Но только ли это сейчас для Дмитрия важно? Разрешается, казалось бы, неразрешимое: должно дерзать, должно смело вершить предначертанное. Тяжкие путы неуверенности, десятилетиями оплетавшие русский дух, ныне на глазах спадают. И кого слышит сейчас Дмитрий — Сергия ли, голос ли самой земли Русской, или слитный глас тысяч и тысяч своих единоплеменников — живущих и погибших, бывших и будущих?..

Славный, страшный, волнующий час!..

Еще за трапезой Дмитрий обратил внимание на двух иноков могучего телосложения; он вспомнил этих великанов: несколько лет назад они были известны в миру как бесстрашные витязи и, кажется, происходили из брянских бояр.

Растроганный всем, что он услышал сейчас, и заранее чувствуя, что ему не будет отказано, Дмитрий вдруг попросил старца:

— Отче, дай мне с собою двух иноков от твоего чернеческого полка, двух братьев — Пересвета и Ослябю.

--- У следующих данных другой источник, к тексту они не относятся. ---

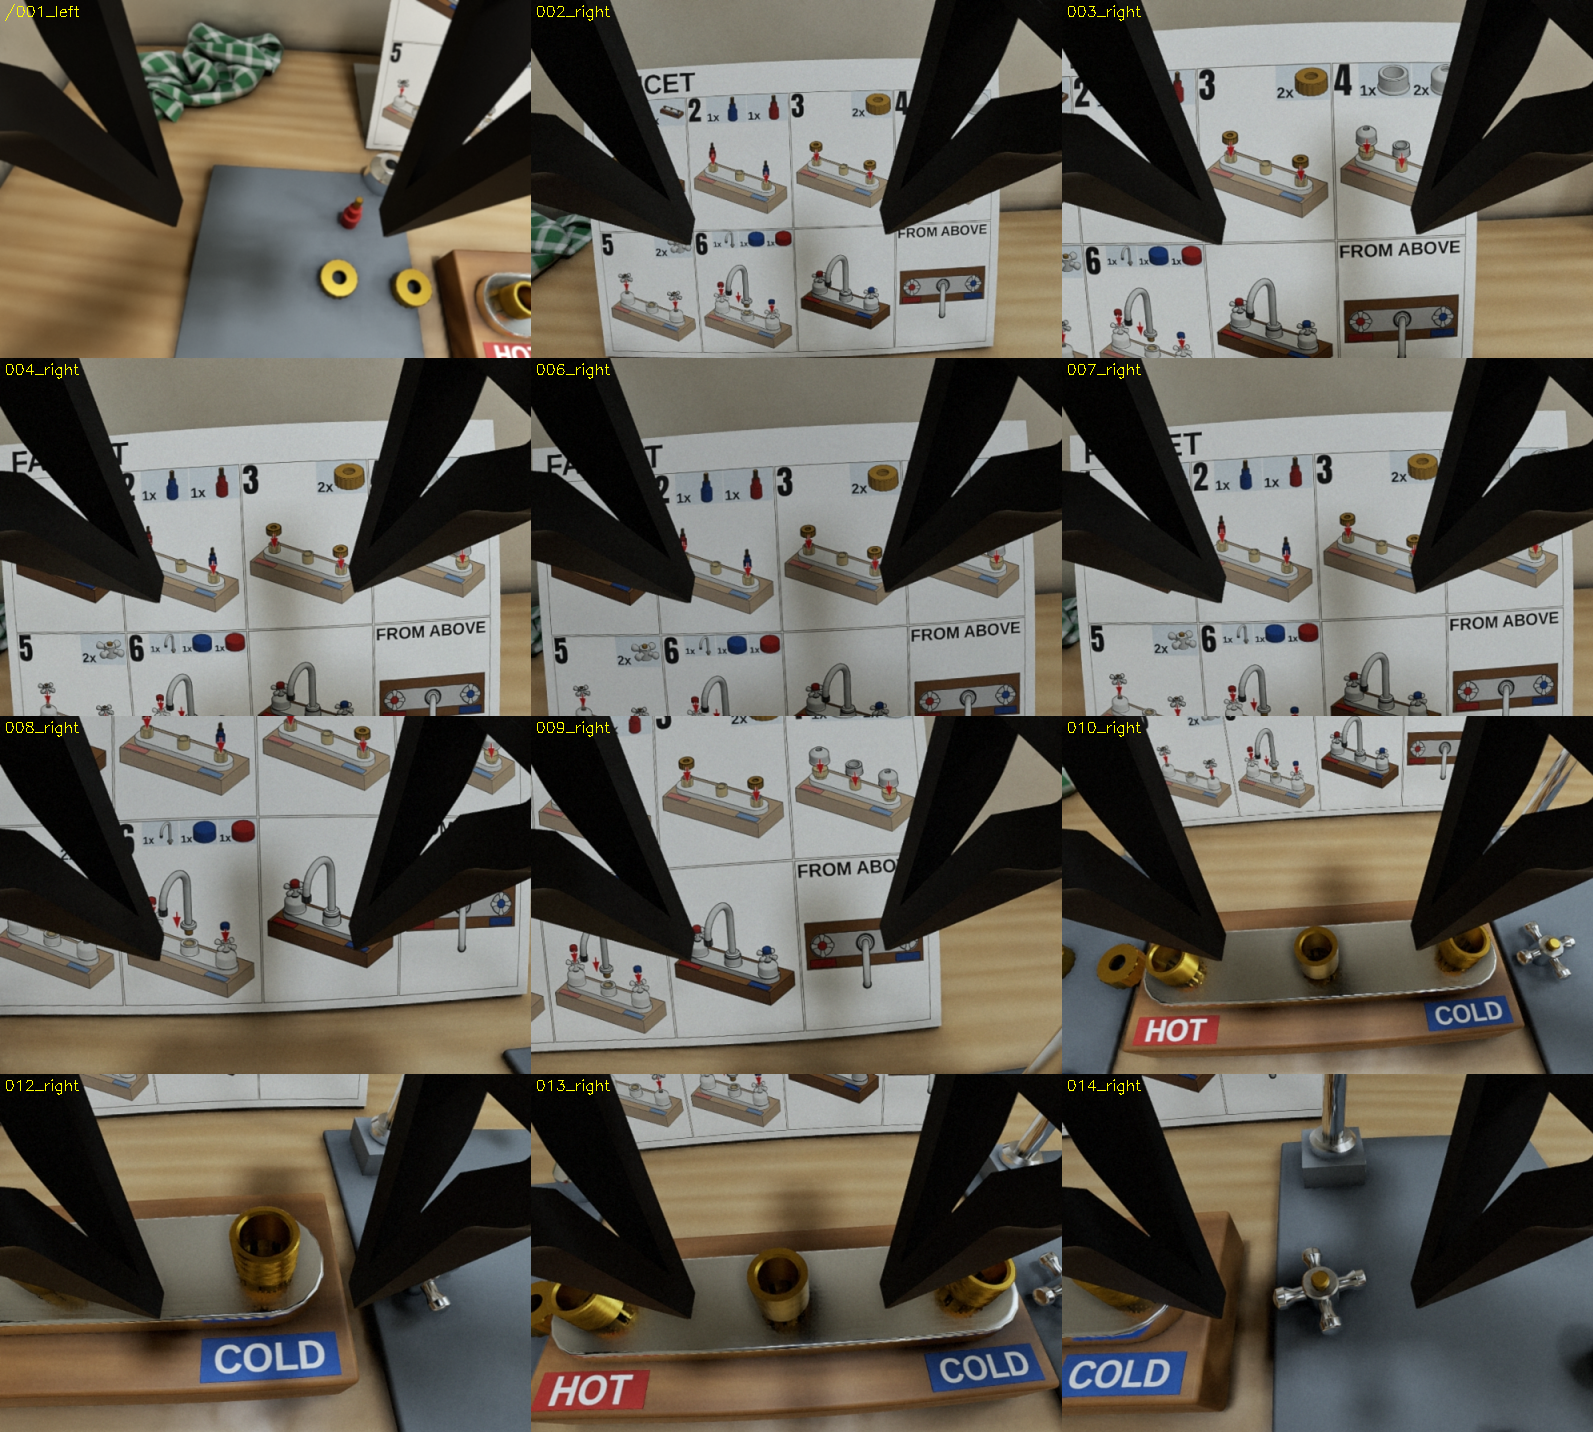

Когда монахов призвали и они услышали о просьбе великого князя, оба с достоинством поклонились своему игумену и Дмитрию. Были внесены две схимы, сшитые из темно-синей крашенины. Налагая на братьев островерхие одеяния с вышитыми на них грубой белой нитью голгофами, игумен сказал им:

— Время купли вашей настало.

И всем присутствующим был ясен величественный смысл этих простых слов. Ведь не о том, что продается и покупается среди людей на торжищах, вел речь игумен. Он говорил о «выкупе» из мертвых, потому что гибель воина за землю свою делает его бессмертным в памяти народа. Ценою этой гибели выкуплена будет свобода Руси. Старец видел это наперед и имел в виду не только двух стоящих перед ним иноков-ратоборцев.

Так, при самом малом числе участников и свидетелей, произошло событие, о котором из века в век будут потомки передавать устные и письменные предания, которому будут посвящены песнопения и полотна художников, благодарная память старых и восторженное вдохновение молодых.

...На следующий день, 19 августа, Дмитрий и его спутники возвратились в Москву, и великий князь велел объявить по войскам: завтра утром всем быть готовыми к выступлению в Коломну.